LIFE BY LOUIS: Encounter with city askaris made me streetwise

Before I became this streetwise, the city askaris had once shown me dust. ILLUSTRATION | IGAH

What you need to know:

  • A woman who looked motherly whispered to me to prepare my offertory.
  • I did not understand what she meant.
  • Before she led the rest of us outside, she waved a neatly folded currency note in her hand as a sign.

Mid-last week I passed by Man Kamaa's stall; he's my personal clothing designer.

When you hear a man talk about my designer, my doctor, my nutritionist, just know that he has made it in life.

The city askaris have been exceptionally hard on him and other unlicensed small-scale traders. He has been forced to move his open air clothes trades fair from the lucrative Moi Avenue location to a hideous location at Globe Cinema roundabout.

He has not benefited from a relocation allowance for all his troubles, and he is undergoing hard financial times.

Since I heard that the main prefect of this city had relocated to his village for fear of his life after his security detail was withdrawn, I have not been visiting this town. If the prefect himself feels unsafe in the city, who am I to feel safe?

PERSUASIVE

Kamaa was happy to see me again because when he sees me he sees money. He waved a stringy garment in my face and said elaborately: "This is very good for your sweetheart when she is going to the gym."

I wondered at which point he became a relationship consultant and fitness enthusiast.

He took his sweet time to explain that the sportswear restrains the upper torso to avoid vigorous movements that may send the wrong signals to the other gym goers.

But I can’t blame him altogether for his enthusiasm. Somehow I have made him believe that I am from a lineage of strong and immensely powerful men who can lift 100kg with one finger.

I have also variously insinuated to him that my family comprises of renowned weight lifters and sumo wrestlers.

I did it on purpose because every time the city askaris strike he is forced to move his exhibition to even more dangerous alleys.

Those alleys are full of private developers who are willing to convert your phone into equity with them as majority shareholders.

To buy my security I told Kamaa that in my family we eat railway for breakfast, we own a family gym on 8th Floor and we can all do reverse summersaults. It gives me a sense of comfort and personal safety.

Every time I visit him, I hear his fellow exhibitors whisper “There goes Rambo” meaning I am the kind of customer that no one should mess with.

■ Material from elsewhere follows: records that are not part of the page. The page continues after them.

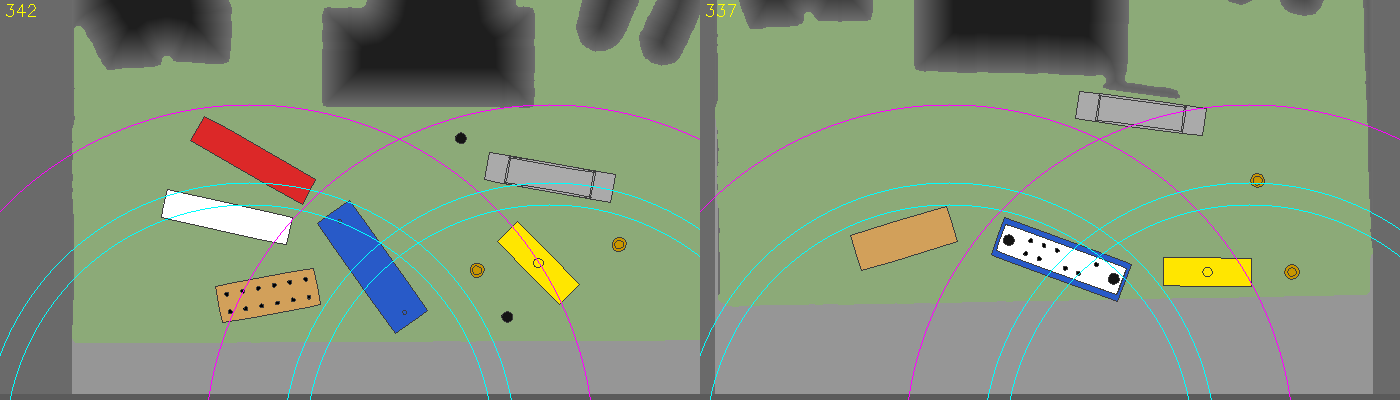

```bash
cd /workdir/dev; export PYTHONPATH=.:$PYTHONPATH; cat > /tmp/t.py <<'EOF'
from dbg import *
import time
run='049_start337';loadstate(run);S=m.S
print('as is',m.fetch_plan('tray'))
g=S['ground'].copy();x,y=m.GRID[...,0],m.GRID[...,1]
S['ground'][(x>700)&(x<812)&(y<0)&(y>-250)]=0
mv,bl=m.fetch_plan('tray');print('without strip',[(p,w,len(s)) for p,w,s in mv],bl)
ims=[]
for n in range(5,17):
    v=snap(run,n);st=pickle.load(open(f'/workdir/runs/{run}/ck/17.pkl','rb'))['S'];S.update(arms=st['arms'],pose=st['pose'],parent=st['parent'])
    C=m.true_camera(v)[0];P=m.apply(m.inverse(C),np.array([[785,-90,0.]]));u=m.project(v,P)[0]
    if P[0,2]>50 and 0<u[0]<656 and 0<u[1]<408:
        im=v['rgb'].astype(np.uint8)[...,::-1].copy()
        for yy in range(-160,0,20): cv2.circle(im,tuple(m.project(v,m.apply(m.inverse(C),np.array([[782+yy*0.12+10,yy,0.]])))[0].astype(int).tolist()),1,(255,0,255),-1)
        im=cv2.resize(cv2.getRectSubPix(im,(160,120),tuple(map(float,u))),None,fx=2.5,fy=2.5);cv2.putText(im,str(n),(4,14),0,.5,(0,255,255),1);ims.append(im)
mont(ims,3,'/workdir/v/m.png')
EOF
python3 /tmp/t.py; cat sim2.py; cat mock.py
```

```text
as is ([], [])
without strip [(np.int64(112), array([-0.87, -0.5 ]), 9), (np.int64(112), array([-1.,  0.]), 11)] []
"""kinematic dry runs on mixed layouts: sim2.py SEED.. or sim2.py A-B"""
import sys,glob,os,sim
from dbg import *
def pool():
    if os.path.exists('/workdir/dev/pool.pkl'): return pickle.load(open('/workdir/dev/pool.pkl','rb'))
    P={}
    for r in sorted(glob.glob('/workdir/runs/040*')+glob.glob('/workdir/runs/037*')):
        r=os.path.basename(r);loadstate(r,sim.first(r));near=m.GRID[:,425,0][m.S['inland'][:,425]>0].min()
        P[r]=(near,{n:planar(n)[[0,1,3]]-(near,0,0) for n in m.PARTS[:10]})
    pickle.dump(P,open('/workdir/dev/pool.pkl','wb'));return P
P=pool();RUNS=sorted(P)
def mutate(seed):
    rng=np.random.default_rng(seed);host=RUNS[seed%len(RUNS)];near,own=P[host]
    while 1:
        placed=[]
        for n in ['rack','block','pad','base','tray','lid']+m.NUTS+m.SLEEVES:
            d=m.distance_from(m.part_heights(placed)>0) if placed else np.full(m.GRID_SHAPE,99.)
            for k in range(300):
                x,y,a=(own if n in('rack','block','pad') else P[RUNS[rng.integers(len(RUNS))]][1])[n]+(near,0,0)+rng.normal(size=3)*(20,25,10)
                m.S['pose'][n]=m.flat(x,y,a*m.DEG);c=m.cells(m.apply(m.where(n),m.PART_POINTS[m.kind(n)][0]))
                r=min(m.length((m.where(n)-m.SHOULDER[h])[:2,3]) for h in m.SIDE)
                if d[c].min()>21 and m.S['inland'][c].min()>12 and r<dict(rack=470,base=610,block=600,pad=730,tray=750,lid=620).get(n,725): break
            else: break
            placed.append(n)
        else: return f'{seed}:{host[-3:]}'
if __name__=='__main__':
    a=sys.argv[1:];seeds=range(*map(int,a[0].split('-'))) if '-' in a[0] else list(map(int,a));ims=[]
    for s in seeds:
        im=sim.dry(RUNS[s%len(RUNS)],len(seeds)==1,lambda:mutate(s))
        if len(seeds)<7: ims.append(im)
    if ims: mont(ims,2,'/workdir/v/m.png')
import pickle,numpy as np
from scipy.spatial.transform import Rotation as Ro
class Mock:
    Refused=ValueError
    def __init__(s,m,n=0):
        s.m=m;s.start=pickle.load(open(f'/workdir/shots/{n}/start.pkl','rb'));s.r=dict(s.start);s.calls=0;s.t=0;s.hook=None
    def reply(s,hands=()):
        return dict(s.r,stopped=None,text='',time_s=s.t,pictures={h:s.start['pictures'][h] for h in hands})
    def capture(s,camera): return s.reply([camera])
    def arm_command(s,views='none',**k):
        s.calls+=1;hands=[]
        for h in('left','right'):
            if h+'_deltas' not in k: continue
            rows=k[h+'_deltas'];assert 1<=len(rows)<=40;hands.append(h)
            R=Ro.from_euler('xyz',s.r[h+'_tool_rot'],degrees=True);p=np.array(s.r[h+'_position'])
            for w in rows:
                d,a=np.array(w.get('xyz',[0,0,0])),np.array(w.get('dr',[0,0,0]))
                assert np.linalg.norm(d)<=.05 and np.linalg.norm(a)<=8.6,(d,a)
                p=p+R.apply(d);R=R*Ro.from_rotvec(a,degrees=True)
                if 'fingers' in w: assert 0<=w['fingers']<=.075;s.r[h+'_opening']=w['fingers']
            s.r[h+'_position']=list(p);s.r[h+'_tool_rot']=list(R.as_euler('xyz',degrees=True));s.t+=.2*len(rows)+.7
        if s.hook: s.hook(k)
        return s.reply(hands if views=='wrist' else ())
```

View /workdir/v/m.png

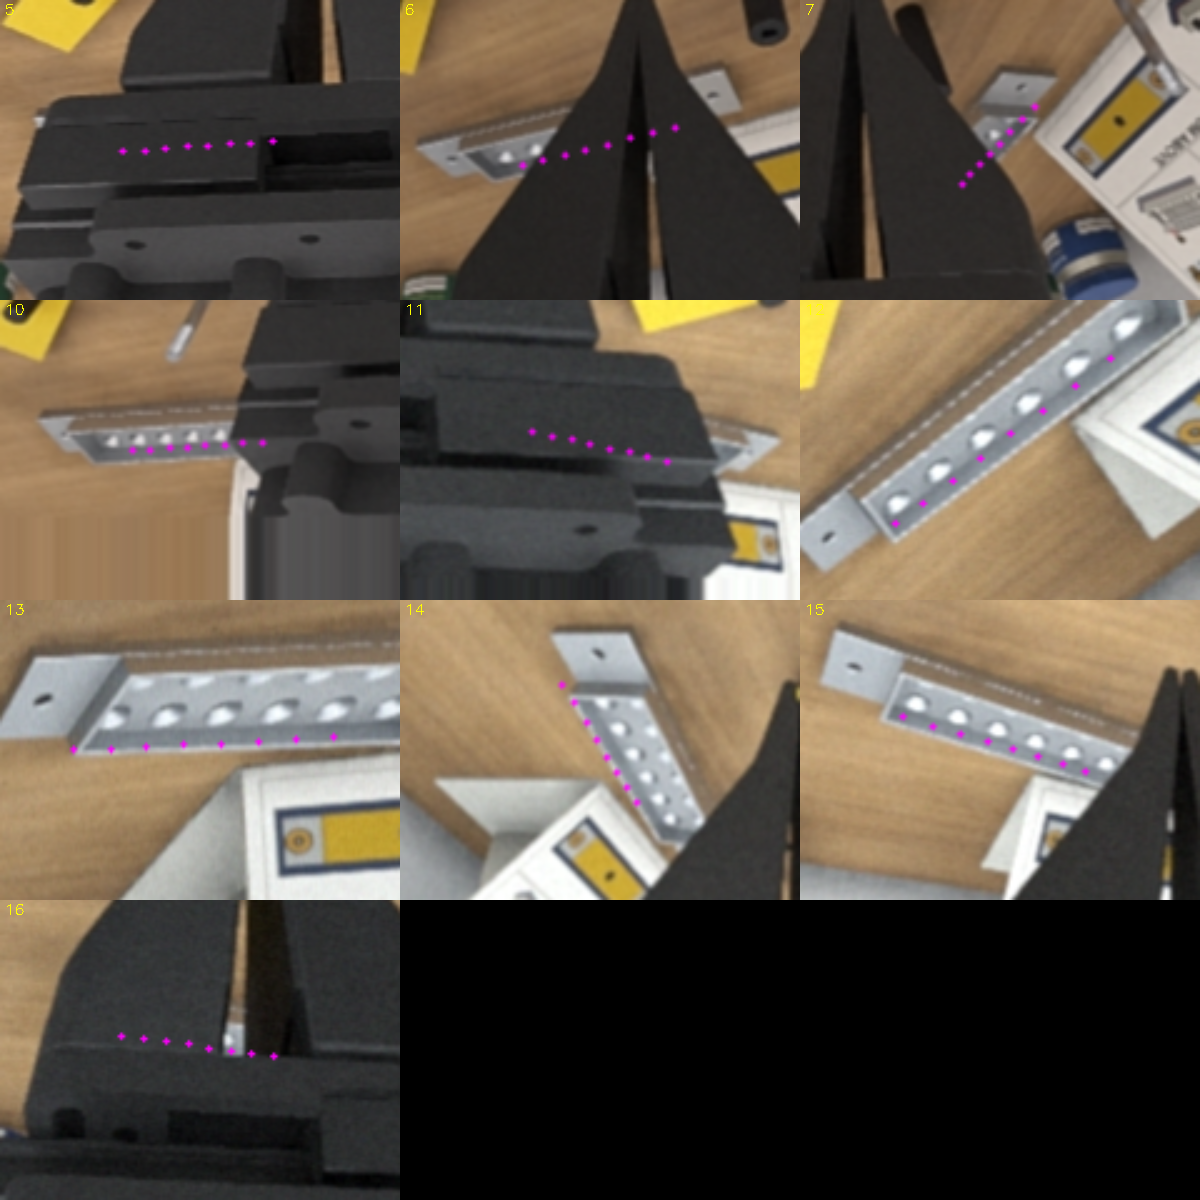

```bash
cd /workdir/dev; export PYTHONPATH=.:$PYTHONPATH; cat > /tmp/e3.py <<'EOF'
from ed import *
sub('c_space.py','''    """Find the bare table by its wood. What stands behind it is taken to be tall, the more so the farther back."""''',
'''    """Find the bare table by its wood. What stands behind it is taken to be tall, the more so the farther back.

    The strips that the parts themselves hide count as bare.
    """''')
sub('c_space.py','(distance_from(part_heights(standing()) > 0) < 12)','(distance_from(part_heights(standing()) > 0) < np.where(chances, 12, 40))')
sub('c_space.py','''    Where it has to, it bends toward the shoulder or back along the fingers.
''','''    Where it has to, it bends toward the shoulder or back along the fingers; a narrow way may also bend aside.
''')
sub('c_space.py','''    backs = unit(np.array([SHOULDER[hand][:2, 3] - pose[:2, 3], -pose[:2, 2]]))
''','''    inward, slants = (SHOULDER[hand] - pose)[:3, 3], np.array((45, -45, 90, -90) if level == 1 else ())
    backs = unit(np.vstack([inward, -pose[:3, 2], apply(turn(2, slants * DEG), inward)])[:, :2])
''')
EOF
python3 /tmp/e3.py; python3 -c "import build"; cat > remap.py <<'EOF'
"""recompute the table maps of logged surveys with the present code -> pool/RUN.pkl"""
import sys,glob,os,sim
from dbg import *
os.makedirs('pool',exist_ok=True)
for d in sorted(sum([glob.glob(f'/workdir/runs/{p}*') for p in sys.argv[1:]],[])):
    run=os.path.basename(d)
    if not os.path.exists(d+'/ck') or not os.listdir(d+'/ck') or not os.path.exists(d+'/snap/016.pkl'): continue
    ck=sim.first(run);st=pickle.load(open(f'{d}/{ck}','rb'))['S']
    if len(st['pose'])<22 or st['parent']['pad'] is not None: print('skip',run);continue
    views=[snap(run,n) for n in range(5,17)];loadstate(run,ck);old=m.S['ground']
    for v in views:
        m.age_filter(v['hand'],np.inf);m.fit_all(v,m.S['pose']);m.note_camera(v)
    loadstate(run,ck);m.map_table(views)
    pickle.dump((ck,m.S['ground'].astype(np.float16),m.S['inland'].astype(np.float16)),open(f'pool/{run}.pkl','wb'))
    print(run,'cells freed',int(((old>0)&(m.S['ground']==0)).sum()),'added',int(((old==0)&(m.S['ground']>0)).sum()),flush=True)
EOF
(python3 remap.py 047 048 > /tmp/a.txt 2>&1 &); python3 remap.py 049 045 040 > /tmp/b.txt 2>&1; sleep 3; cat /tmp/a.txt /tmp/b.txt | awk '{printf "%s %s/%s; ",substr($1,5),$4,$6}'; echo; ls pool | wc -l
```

Back to his wares, he was relentless in trying to convince me that the garment he was holding was worn by the world number one tennis player during the last Australian Open.

I quickly looked both sides to be sure no one who knows me from the village was watching. I told him to remove that item from my sight and slide it into my bag without attracting any attention.

It is not just the sheer fear of being spotted by my fellow villagers buying suspicious garments from the street entrepreneurs; my fear is founded on real life experience of being arrested by the dreaded city askaris.

Before I became this streetwise, the city askaris had once shown me dust.

ARRESTED

Kamaa had just handed me a basketball jersey and he was in the process of explaining that it was previously enjoyed by a famous Chicago Bulls forward.

The city council askaris rained from the seemingly harmless skies, and the next minute I was being bundled into a heavily fortified pickup truck.

We were very many inside, each resplendent with their wares as evidence of illegal hawking.

The minute I was arrested, Kamaa ducked deeper into the alley and switched off his phone.

We were taken through a guided tour of the city where more guests were added into the already full pickup.

I was deeply worried as I could foresee a future in one of the maximum security prisons where I would waste away for the rest of my life. But the other occupants seemed calm and nonchalant.

Finally the pickup made a stop in a backroad, and a woman who looked motherly whispered to me to prepare my offertory.

I did not understand what she meant, but before she led the rest of us outside, she waved a neatly folded currency note in her hand as a sign.

We trooped out one by one as we handed our offertory to a burly gentleman who had earlier lifted me off the ground and thrown me into the pickup in one effortless movement.

I visited Kamaa a week later and narrated my ordeal. He fell on the floor, rolling with laughter.